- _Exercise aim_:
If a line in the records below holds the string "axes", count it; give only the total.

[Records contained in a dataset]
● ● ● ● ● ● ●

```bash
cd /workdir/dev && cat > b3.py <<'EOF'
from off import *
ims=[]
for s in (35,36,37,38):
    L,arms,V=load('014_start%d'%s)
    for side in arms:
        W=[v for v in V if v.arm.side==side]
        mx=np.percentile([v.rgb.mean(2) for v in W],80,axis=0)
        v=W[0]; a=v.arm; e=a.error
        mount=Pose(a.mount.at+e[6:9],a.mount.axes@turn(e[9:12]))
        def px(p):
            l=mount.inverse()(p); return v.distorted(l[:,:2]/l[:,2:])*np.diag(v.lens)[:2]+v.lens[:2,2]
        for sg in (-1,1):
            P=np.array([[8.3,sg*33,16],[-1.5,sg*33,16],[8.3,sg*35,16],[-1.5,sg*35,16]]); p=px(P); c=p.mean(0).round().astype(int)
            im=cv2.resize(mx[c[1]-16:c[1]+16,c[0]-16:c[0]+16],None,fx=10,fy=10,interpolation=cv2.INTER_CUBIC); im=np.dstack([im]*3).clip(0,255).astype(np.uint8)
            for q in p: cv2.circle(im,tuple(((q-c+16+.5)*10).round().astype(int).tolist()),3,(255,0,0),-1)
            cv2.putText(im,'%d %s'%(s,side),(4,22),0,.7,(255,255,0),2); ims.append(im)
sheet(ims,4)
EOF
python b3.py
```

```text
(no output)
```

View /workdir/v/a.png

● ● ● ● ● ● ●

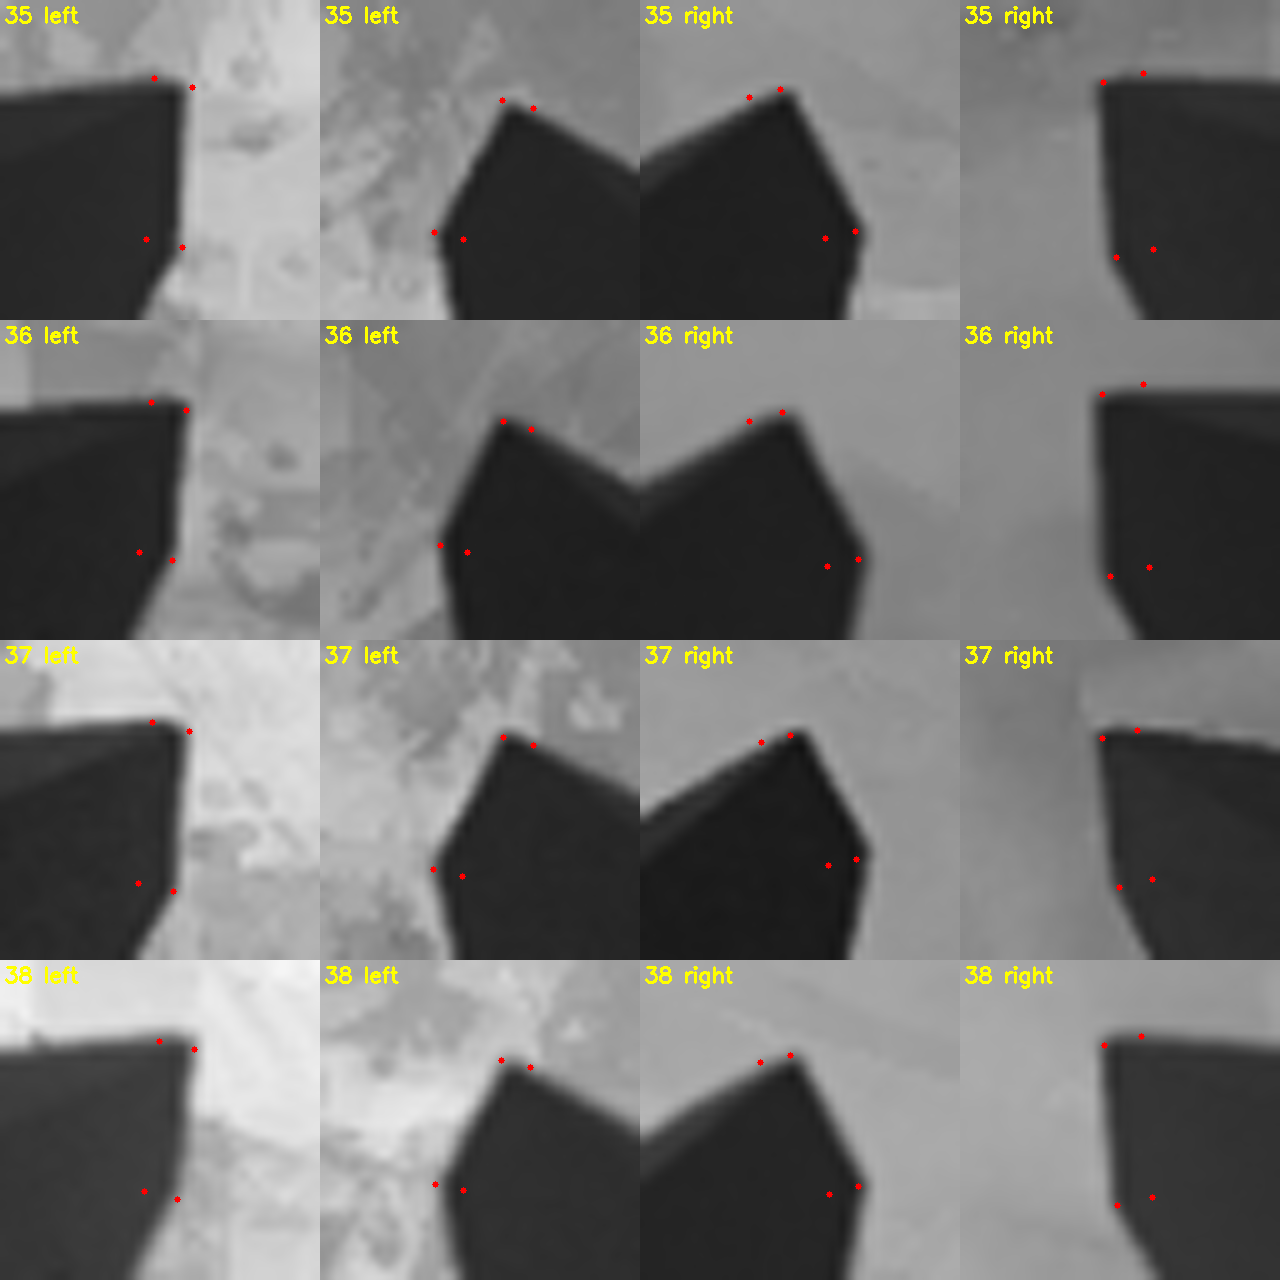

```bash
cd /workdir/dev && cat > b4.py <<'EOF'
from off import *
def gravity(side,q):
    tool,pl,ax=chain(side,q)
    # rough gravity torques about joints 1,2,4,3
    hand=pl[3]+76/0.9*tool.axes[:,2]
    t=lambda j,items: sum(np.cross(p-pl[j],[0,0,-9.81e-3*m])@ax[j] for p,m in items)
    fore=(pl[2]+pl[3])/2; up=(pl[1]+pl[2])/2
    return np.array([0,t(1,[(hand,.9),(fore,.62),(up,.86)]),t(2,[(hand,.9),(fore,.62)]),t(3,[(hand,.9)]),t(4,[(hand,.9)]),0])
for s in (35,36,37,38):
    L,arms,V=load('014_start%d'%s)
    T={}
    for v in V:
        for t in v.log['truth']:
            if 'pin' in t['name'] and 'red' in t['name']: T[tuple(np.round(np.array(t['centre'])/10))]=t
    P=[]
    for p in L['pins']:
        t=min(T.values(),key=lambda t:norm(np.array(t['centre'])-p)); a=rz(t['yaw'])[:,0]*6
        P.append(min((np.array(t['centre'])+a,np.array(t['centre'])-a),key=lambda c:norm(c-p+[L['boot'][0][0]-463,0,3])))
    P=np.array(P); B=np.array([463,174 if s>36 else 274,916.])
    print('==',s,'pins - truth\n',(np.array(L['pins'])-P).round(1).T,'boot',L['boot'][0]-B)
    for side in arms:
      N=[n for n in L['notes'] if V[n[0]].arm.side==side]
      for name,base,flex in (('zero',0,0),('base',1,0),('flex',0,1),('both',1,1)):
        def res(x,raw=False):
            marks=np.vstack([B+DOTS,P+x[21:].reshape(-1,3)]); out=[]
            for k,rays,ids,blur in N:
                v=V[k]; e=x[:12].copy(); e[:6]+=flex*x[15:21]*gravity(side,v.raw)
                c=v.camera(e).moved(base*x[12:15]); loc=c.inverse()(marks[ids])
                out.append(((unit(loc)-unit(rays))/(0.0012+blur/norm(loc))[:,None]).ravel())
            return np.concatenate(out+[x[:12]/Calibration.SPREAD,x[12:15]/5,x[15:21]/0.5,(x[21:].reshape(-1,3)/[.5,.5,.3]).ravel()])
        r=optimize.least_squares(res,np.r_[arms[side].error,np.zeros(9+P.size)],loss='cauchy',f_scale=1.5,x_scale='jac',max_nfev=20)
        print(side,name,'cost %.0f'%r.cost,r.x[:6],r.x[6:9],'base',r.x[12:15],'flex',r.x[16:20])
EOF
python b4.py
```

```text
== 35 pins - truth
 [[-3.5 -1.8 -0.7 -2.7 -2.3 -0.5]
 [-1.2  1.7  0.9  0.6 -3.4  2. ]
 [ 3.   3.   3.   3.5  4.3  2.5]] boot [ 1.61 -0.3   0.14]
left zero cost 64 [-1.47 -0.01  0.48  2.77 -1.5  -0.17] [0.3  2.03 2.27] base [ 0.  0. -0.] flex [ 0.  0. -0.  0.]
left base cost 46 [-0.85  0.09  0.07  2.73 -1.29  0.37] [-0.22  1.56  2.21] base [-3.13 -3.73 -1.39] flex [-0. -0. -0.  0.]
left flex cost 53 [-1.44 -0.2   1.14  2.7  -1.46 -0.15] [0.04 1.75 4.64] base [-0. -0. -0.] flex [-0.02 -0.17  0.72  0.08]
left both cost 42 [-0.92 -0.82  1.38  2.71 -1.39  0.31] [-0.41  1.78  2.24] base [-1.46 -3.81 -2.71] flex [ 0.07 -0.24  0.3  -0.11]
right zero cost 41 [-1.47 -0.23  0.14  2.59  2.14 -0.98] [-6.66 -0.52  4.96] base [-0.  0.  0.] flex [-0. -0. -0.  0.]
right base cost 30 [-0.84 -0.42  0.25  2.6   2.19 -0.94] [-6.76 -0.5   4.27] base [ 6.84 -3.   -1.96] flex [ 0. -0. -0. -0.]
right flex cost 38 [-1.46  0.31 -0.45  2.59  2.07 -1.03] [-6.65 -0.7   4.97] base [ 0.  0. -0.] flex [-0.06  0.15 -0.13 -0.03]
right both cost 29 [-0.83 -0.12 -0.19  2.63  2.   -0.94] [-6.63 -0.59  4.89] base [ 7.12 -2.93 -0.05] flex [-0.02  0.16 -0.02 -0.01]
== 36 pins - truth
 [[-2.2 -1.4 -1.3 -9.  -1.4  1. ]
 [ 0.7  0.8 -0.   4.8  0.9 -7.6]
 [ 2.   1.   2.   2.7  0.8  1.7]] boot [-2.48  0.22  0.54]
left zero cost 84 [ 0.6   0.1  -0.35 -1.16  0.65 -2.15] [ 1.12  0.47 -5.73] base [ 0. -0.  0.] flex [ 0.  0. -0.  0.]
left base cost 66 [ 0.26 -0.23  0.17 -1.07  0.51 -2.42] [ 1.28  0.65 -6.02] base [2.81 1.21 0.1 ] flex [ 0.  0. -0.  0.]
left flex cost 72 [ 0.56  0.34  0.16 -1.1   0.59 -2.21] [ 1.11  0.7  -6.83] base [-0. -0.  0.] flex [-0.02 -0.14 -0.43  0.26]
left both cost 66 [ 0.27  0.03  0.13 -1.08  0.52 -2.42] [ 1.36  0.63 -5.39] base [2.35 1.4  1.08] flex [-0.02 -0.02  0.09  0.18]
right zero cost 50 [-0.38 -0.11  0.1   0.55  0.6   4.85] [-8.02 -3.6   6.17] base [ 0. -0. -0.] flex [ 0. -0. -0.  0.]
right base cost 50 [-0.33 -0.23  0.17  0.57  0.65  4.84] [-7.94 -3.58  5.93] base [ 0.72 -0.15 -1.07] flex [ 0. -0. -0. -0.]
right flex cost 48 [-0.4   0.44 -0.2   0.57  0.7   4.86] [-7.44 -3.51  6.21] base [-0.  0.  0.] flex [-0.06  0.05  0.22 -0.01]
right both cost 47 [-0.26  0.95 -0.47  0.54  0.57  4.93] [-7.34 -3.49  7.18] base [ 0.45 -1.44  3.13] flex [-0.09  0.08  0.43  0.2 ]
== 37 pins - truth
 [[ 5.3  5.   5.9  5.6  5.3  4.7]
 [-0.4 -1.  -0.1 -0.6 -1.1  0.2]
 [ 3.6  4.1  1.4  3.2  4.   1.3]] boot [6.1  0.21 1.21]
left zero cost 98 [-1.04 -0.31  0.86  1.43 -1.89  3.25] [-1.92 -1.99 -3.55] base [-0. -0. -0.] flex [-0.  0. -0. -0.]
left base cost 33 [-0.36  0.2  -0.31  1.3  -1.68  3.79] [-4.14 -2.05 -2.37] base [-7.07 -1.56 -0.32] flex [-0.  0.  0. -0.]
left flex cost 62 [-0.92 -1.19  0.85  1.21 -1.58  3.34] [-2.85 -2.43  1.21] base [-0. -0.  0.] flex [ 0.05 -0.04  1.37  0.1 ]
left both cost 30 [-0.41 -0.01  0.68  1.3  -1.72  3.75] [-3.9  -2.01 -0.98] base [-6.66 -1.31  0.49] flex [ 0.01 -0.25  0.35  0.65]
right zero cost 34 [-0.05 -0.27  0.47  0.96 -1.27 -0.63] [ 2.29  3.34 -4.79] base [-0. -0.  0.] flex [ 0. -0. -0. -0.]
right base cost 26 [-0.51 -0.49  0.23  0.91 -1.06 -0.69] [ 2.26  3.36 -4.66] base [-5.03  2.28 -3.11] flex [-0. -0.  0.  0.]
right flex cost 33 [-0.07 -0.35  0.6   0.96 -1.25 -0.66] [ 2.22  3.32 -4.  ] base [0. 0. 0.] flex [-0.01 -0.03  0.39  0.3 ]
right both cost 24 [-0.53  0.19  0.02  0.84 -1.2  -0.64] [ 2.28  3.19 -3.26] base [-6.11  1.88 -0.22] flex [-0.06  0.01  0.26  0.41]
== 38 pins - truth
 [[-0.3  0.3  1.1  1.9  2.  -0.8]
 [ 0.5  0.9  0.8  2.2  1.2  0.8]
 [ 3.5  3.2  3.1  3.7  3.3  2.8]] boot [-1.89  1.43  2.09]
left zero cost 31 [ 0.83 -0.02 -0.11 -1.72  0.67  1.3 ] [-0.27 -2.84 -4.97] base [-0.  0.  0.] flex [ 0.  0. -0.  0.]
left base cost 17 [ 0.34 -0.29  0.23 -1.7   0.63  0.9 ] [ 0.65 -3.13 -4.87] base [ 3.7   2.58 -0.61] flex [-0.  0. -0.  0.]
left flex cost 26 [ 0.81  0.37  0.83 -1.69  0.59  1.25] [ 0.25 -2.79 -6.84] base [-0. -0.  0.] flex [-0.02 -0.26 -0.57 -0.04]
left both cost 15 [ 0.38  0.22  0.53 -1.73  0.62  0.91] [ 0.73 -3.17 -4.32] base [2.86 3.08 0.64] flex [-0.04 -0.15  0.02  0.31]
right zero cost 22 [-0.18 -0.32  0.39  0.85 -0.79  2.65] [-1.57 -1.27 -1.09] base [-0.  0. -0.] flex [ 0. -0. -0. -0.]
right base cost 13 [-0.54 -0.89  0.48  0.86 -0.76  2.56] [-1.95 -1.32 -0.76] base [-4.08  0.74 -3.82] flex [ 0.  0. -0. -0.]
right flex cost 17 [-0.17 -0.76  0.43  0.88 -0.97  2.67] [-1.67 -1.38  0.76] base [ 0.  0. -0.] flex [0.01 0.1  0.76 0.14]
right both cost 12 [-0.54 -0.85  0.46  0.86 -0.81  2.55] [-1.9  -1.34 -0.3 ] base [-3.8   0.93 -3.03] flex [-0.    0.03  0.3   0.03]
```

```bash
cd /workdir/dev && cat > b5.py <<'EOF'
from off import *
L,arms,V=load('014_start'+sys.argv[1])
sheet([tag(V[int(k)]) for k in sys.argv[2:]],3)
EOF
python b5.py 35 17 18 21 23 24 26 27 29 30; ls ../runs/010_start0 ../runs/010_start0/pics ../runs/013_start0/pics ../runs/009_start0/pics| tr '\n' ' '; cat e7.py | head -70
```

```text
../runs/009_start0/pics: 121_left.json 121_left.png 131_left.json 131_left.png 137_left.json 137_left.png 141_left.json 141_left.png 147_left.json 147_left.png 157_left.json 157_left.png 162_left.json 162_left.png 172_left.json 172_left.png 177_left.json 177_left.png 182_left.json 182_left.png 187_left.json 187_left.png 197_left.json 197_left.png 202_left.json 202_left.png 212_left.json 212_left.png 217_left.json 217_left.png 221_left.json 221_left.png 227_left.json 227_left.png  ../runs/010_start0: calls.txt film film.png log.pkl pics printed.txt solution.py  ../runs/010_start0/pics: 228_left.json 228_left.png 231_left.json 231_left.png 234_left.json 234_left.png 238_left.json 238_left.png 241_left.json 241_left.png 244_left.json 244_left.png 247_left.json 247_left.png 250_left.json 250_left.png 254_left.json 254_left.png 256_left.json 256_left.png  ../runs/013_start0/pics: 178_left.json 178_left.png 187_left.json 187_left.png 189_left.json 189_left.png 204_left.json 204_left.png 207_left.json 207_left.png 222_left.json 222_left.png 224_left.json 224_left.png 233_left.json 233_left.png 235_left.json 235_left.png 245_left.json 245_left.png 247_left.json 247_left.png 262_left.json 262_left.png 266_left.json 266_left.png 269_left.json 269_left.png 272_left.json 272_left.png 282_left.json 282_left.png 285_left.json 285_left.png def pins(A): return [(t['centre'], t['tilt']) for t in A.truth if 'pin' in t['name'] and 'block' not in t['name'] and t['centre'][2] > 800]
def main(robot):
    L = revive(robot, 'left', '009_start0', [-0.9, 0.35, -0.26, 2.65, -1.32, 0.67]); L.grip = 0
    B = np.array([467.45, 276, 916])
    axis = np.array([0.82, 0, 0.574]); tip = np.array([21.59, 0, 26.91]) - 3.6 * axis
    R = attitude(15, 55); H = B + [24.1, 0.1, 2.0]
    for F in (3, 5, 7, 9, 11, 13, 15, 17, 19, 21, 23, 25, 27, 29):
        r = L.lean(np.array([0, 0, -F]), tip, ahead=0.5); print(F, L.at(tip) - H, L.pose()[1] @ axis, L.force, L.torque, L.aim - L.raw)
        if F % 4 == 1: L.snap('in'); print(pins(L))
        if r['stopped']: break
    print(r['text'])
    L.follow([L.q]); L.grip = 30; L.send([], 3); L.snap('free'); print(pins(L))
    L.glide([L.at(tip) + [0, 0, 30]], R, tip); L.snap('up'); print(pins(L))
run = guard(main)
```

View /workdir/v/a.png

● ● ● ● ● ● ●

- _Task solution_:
2